The large branching ratios of $B\to\eta' X_s$ and $B\to\eta'K$ detected by CLEO
\cite{1,2} enhanced the importance of the QCD transition form factor 
$F_{\eta'g^*g}\equiv H(q^2_1,q^2_1,m^2_{\eta'})$. The mechanisms using 
this transition form factor to explain these large decay rates are based 
on the $b\to sg^*$ penguin transition followed by the decay
$g^*\to\eta' g$ \cite{3,4,5,6,7,8} or on the transitions
$g^*g^*$, $g^*g\to \eta'$ 
\cite{9,10}. The transition form factor $F_{\eta'g^*g}$ being used are either
extracted from the experimental data of $\psi\to\eta' \gamma$ \cite{3,9,10}, 
or based on 
phenomenological consideration \cite{4,8}, or calculated by assuming 
pseudoscalar coupling between $\eta'$ and a quark pair \cite{5}. Thus 
a question arises, what is the relation between the form factor 
$F_{\eta'g^*g}$ used in the above references and the wave function 
of $\eta'$? Provided that the form factors $F_{\eta'g^*g}$ used in these 
references are not the same, which one can be 
got from the calculation based on the structure of $\eta'$? Thus studying the 
QCD transition form factor $F_{\eta'g^*g}$ is not only important in 
investigating the dynamics of $\eta'$ production from B decays, but also in 
detecting the structure of $\eta'$.

   The $\eta'$ meson is particularly different from the flavor 
octet meson: $\pi$, $K$. It is mainly a singlet meson.

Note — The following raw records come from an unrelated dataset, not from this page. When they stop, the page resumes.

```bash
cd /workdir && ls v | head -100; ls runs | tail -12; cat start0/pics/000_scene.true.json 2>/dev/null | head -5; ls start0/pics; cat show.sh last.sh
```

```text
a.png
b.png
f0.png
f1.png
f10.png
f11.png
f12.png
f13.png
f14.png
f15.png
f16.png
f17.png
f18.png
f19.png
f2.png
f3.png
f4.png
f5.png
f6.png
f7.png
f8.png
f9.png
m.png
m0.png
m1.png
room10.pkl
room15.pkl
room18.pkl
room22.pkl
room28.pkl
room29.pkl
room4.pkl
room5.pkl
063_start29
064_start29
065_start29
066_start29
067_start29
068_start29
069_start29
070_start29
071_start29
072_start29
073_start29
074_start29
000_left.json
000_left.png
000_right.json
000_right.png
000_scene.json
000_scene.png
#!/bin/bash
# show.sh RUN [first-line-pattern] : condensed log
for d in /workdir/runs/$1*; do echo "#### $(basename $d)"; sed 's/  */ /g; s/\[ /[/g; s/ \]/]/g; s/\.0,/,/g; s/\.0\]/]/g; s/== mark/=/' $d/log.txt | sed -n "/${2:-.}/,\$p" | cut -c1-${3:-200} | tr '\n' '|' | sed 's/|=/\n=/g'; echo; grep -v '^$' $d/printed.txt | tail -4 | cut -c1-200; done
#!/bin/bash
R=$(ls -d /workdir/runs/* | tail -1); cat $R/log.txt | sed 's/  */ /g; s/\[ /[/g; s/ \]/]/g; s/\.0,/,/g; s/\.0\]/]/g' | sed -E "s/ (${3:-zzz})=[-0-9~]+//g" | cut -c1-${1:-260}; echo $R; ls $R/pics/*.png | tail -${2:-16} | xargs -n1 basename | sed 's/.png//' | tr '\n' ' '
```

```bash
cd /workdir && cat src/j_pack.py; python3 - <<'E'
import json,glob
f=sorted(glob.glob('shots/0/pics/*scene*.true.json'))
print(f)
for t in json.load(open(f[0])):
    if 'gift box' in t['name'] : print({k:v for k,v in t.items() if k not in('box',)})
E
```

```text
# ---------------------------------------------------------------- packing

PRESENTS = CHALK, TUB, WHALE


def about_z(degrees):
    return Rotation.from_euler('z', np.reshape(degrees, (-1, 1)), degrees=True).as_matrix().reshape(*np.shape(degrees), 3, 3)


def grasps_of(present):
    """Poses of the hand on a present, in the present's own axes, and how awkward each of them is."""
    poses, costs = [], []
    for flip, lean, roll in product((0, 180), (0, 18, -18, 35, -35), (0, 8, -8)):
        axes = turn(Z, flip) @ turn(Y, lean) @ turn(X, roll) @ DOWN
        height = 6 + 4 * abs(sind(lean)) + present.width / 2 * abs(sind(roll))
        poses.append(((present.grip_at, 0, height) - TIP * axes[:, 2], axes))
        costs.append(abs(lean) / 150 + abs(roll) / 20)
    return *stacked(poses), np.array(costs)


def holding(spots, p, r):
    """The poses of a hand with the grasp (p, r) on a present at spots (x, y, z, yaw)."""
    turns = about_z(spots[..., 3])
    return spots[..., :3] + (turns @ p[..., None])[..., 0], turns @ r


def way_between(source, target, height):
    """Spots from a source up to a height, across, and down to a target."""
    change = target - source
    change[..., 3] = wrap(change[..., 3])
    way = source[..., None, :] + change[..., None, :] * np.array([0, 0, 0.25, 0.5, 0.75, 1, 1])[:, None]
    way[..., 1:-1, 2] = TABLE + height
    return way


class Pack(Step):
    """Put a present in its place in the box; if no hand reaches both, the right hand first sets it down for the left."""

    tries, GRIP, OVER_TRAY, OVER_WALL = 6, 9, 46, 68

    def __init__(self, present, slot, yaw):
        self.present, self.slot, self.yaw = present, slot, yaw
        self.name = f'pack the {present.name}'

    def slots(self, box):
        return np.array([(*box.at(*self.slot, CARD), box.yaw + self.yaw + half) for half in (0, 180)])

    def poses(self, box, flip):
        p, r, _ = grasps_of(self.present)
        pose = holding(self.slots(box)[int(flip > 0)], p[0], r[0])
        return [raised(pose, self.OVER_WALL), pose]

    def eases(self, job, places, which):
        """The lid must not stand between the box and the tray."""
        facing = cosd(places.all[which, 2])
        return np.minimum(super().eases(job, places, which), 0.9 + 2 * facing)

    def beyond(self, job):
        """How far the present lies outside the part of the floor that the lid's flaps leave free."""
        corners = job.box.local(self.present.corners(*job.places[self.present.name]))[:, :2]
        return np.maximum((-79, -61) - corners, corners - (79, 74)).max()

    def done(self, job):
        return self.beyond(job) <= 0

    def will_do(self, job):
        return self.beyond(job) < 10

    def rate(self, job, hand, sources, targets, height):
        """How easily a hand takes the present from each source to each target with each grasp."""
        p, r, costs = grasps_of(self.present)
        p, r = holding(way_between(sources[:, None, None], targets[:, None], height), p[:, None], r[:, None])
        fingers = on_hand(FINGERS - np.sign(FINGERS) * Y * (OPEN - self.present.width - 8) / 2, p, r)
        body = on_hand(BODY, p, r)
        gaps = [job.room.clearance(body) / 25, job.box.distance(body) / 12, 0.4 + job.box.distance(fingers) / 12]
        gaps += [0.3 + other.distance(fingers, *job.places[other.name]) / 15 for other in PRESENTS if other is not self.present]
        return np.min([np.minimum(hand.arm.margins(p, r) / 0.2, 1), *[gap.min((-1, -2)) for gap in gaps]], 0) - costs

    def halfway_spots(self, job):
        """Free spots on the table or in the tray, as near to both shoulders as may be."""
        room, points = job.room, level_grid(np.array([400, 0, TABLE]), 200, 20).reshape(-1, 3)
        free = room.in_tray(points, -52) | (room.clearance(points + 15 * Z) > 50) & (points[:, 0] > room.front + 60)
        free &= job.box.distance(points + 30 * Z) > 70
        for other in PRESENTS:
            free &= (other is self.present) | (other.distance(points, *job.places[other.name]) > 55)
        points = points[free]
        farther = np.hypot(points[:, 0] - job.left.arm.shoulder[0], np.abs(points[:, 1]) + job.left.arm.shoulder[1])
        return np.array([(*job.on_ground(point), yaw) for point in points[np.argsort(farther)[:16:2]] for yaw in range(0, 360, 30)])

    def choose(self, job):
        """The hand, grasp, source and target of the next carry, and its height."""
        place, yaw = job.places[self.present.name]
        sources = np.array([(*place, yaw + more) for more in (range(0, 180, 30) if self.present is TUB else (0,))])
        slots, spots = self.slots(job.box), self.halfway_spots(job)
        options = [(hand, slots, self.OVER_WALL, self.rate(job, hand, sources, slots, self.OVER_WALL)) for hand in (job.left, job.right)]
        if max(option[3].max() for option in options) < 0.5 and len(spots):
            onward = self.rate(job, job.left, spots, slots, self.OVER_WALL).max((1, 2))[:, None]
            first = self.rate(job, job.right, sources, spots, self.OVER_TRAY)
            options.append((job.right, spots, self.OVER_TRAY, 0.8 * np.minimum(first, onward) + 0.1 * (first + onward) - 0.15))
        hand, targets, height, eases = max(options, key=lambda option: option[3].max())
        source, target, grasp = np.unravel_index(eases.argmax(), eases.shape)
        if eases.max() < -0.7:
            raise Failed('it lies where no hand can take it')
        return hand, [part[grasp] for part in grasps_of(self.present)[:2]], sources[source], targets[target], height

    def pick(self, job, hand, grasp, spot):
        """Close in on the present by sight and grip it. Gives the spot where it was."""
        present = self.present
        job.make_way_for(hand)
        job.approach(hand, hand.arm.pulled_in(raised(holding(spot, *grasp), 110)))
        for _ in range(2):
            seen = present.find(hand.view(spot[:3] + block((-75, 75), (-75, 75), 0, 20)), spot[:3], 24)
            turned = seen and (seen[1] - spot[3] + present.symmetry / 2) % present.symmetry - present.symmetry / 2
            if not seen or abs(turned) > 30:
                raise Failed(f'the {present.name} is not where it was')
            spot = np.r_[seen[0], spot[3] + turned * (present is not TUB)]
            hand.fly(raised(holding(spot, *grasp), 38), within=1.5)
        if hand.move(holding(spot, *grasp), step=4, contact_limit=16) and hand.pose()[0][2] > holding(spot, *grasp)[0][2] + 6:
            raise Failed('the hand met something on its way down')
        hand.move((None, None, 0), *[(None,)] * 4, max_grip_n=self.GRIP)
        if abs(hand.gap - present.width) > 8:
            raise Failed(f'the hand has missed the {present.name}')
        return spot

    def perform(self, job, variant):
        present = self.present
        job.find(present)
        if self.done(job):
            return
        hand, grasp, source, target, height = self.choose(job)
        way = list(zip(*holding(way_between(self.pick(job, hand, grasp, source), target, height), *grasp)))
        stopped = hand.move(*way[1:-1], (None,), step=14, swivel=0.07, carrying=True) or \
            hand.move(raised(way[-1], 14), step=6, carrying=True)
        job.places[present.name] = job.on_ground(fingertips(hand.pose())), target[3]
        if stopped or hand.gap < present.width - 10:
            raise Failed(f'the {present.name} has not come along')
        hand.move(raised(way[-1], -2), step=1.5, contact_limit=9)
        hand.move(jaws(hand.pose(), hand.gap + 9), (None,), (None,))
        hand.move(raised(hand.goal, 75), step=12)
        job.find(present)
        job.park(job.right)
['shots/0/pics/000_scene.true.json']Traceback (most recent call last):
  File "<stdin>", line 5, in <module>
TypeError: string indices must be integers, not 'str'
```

According 
to the QCD anomaly it is much heavier than the 
massless Glodstone boson \cite{11}. Because of its singlet structure the 
$\eta'$
meson may have gluonic content. Since two decades ago its gluonic 
structure has been studied in QCD sum rules \cite{12}. Recently the 
experimental data on the 
$\eta' \gamma^*\gamma$ transition form factor from CLEO \cite{13} 
and L3 \cite{14} pushed forward the development of the investigations of the 
quark structure of $\eta'$ \cite{15}. A new $q\bar{q}-s\bar{s}$
(here $q\bar{q}$ means $u\bar{u}$
and $d\bar{d}$) mixing scheme was developed \cite{16}. The calculation based on
the $\eta'$ wave function successfully describes the experimental data on the
$\eta'\gamma^*\gamma$ transition form factor over a wide range of the virtual 
photon momentum squared, $1 GeV^2\leq Q^2 \leq 15 GeV^2$. Here the momentum 
squared of the virtual gluon in the production of $\eta'$ from B decay can 
vary from $1 GeV^2$ to $25 GeV^2$. Is the situation in $g^*g\to \eta'$ or
$g^*\to \eta' g$ transition similar to $\gamma^*\gamma\to\eta'$ transition? 
Maybe not because of the particular QCD structure of $\eta'$. The 
QCD anomaly and gluonic content in the $\eta'$ may play important 
role in the $\eta'-g^*-g$ transition.
The QCD axial anomaly determines the behavior of the $\eta'-g^*-g$ transition
form factor at small momentum transfer, i.e., in the soft limit $Q^2\to 0$.
In the range $Q^2\geq 1 GeV^2$ gluonic content of $\eta'$ may have some 
contributions, which will make difference between the
$\eta'-g^*-g$ transition and $\eta'-\gamma^*-\gamma$ transition.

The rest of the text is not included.